What do students from marginalised backgrounds study, and how well are they represented across higher educational fields of study? New data from the All India Survey of Higher Education (AISHE) 2018-19 offers some answers.
New data from the All India Survey of Higher Education (AISHE) 2018-19
On the whole, there are not substantial differences in what scheduled caste students and forward caste students study, with some exceptions. Social work and auxilliary nursing is more widely taken up among Dalit students than among forward caste students, for example, while hotel management is more commonly taken up by forward caste students. Note that “forward caste” in some cases might include non-Hindu minorities whose details have not been disclosed by the institution.
Across most key fields of study, however, Dalit enrollment in 2018-19 fell short of the mandated quota of 15%, as did scheduled tribe (ST) enrollment (mandated quota of 7.5%). In many large states, including Uttar Pradesh, Bihar, Tamil Nadu and Kerala, fewer than 20% of students enrolled in higher education in 2018-19 were scheduled caste or scheduled tribe. As of 2011, Dalits formed 16.6 percent of the Indian population while STs formed 8.6 percent.
Quotas are applicable to state-run institutions, and to a limited extent to privately run institutions. In 2006 the then UPA government paved the way for the extension of reservations to private colleges, but there isn’t a binding central law yet. Most technical education private colleges provide reservation under state laws, but by no means is this comprehensive.
Dalit students formed 11% of the undergraduate and post-graduate enrollment in 2018-19. They made up under 10% of PhD students, but 16% of M.Phil students.

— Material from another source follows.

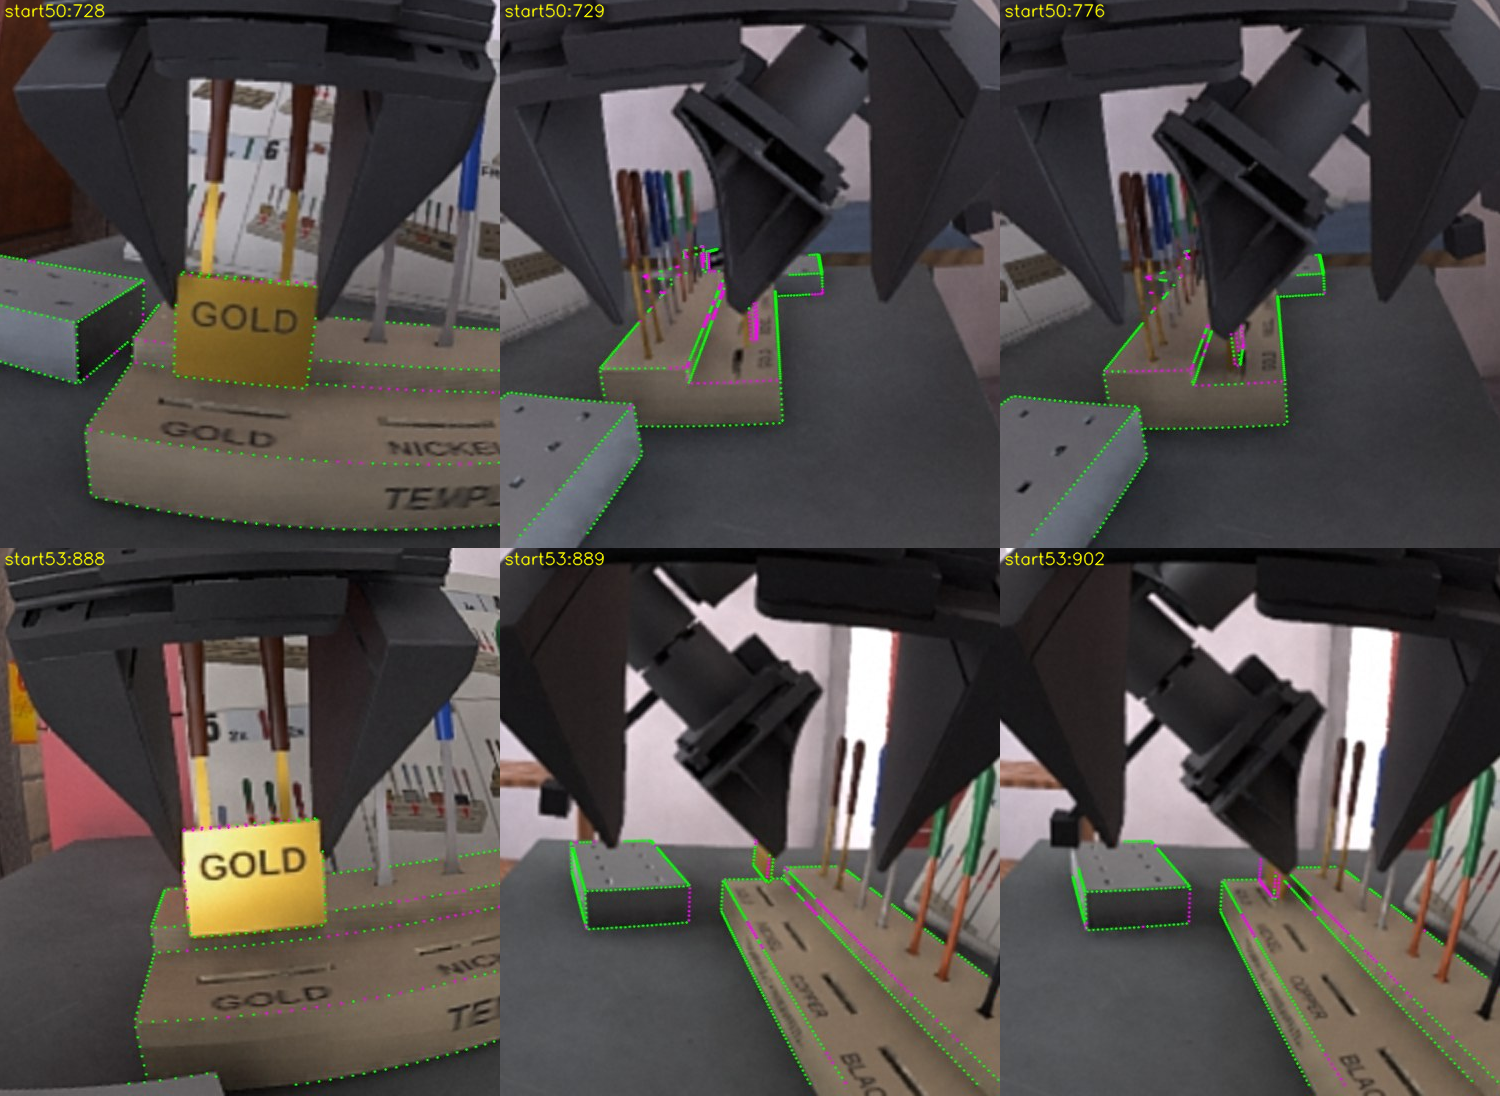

When it came to non-degree certification, Dalit sudents made up 14% of diploma-holders and 13% of certificate-holders.
Of the top 10 universities in the country (as ranked by the National Institute Ranking Framework), just three have 22.5% of more SC/ ST students. Another three have over half girl students. Delhi’s much-maligned Jawaharlal Nehru University (JNU) is the only one to do well on both counts.
Across the 21 Indian Institutes of Technology, under 19% of enrolled students in 2018-19 were SC or ST, and an even smaller proportion were female. The drop-out rate from IITs is slightly higher among SC students than among forward caste students, the public data journalism portal Factly has found.
Dalit students at IITs have reported facing caste-based discrimination, and record poorer academic performances than their forward caste peers even after controlling for socio-economic backgrounds, World Bank economist Priyanka Pandey and social activist Sandeep Pandey have found.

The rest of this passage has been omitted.